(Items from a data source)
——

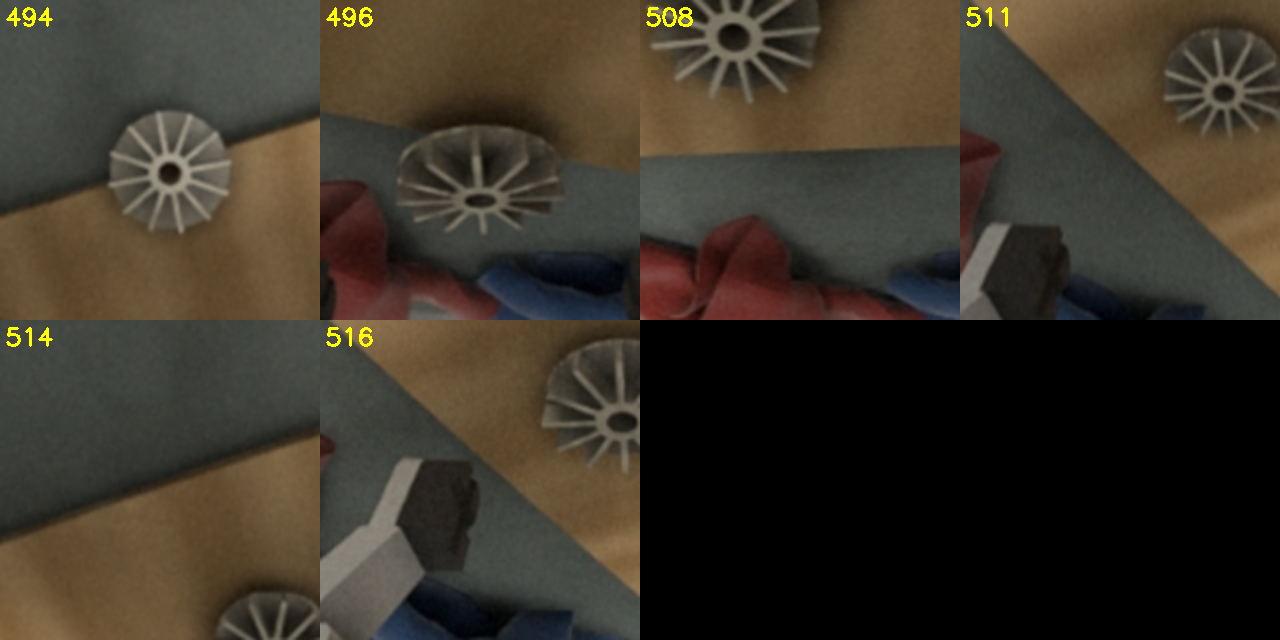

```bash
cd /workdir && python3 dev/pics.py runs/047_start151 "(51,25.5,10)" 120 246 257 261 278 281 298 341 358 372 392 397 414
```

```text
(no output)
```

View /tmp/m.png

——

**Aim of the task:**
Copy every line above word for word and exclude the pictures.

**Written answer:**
```bash
cd /workdir && python3 dev/pics.py runs/047_start151 "(51,25.5,10)" 120 246 257 261 278 281 298 341 358 372 392 397 414
```

```text
(no output)
```

View /tmp/m.png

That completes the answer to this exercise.